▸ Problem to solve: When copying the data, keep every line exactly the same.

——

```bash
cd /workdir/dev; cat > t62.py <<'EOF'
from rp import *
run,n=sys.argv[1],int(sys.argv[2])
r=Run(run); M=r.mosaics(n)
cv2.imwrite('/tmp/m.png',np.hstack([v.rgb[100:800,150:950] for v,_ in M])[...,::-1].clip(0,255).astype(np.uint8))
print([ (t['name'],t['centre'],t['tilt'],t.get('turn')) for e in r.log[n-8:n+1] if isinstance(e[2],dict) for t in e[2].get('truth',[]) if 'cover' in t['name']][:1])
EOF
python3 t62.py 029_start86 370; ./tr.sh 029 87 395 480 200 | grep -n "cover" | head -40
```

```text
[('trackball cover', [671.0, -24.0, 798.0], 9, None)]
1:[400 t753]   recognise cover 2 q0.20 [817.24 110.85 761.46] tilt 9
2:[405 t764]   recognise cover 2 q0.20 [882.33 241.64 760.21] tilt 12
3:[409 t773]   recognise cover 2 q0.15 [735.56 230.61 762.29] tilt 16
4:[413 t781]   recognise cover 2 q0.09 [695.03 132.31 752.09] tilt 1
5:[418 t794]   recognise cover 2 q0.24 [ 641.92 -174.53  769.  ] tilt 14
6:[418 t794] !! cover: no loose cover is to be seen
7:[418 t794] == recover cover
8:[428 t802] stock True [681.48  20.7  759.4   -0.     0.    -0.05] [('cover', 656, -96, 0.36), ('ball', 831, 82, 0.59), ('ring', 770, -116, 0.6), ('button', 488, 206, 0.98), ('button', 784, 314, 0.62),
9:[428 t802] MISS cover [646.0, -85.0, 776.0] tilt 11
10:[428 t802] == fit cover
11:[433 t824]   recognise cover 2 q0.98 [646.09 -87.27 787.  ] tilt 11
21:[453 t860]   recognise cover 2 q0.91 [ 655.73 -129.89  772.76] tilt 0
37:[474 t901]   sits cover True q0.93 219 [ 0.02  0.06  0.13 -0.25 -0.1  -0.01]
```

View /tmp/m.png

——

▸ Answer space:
```bash
cd /workdir/dev; cat > t62.py <<'EOF'
from rp import *
run,n=sys.argv[1],int(sys.argv[2])
r=Run(run); M=r.mosaics(n)
cv2.imwrite('/tmp/m.png',np.hstack([v.rgb[100:800,150:950] for v,_ in M])[...,::-1].clip(0,255).astype(np.uint8))
print([ (t['name'],t['centre'],t['tilt'],t.get('turn')) for e in r.log[n-8:n+1] if isinstance(e[2],dict) for t in e[2].get('truth',[]) if 'cover' in t['name']][:1])
EOF
python3 t62.py 029_start86 370; ./tr.sh 029 87 395 480 200 | grep -n "cover" | head -40
```

```text
[('trackball cover', [671.0, -24.0, 798.0], 9, None)]
1:[400 t753]   recognise cover 2 q0.20 [817.24 110.85 761.46] tilt 9
2:[405 t764]   recognise cover 2 q0.20 [882.33 241.64 760.21] tilt 12
3:[409 t773]   recognise cover 2 q0.15 [735.56 230.61 762.29] tilt 16
4:[413 t781]   recognise cover 2 q0.09 [695.03 132.31 752.09] tilt 1
5:[418 t794]   recognise cover 2 q0.24 [ 641.92 -174.53  769.  ] tilt 14
6:[418 t794] !! cover: no loose cover is to be seen
7:[418 t794] == recover cover
8:[428 t802] stock True [681.48  20.7  759.4   -0.     0.    -0.05] [('cover', 656, -96, 0.36), ('ball', 831, 82, 0.59), ('ring', 770, -116, 0.6), ('button', 488, 206, 0.98), ('button', 784, 314, 0.62),
9:[428 t802] MISS cover [646.0, -85.0, 776.0] tilt 11
10:[428 t802] == fit cover
11:[433 t824]   recognise cover 2 q0.98 [646.09 -87.27 787.  ] tilt 11
21:[453 t860]   recognise cover 2 q0.91 [ 655.73 -129.89  772.76] tilt 0
37:[474 t901]   sits cover True q0.93 219 [ 0.02  0.06  0.13 -0.25 -0.1  -0.01]
```

View /tmp/m.png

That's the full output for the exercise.